Базировавшийся на игнорировании общественно-политической жизни общества примитивизм понимания политической стороны событий 1917–1922 гг. отличал лидеров Белого движения (впрочем, мировоззрение военспецов было таким же). Генерал А.Ф. Матковский на судебном процессе над колчаковскими министрами дважды отказывался отвечать на вопрос, что он понимает под политикой, лишь после третьего настояния обвинителя он сообщил, что политикой считает «вмешательство в руководство государственной жизнью»[183]. Характерно описание принятия генералом А.И. Деникиным внутриполитической программы, разработанной для него кадетом Н.И. Астровым в конце 1919 г.

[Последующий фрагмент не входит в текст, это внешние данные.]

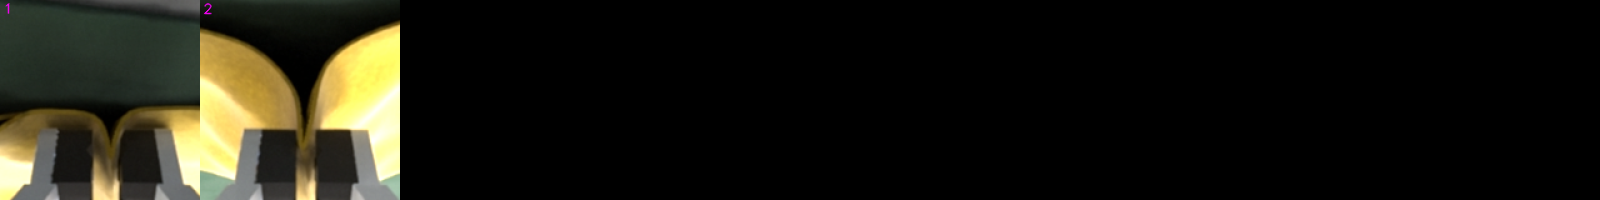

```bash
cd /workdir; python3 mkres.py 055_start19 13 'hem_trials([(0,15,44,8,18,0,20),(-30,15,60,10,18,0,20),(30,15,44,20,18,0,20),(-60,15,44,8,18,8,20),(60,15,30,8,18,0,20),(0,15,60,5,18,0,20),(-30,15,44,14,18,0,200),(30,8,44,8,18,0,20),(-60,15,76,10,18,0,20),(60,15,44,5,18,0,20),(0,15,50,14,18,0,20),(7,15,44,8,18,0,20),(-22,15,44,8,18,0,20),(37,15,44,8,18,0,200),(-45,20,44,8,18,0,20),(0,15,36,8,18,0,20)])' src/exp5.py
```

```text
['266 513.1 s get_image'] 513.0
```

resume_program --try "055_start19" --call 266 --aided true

После зачитывания пунктов программы главком ВСЮР заявил присутствующим на совещании: «Все это лирика»[184], однако вскоре эта программа появилась в наказе Деникина. Современники отмечали, что Деникин легко подпадал под влияние политических советников, поскольку сам в политике не разбирался и не хотел ею заниматься. Можно сказать, что в сложившихся условиях белые генералы были вынуждены стать политиками и действовать в меру своих способностей и понимания. Тем не менее эту попытку трудно назвать успешной.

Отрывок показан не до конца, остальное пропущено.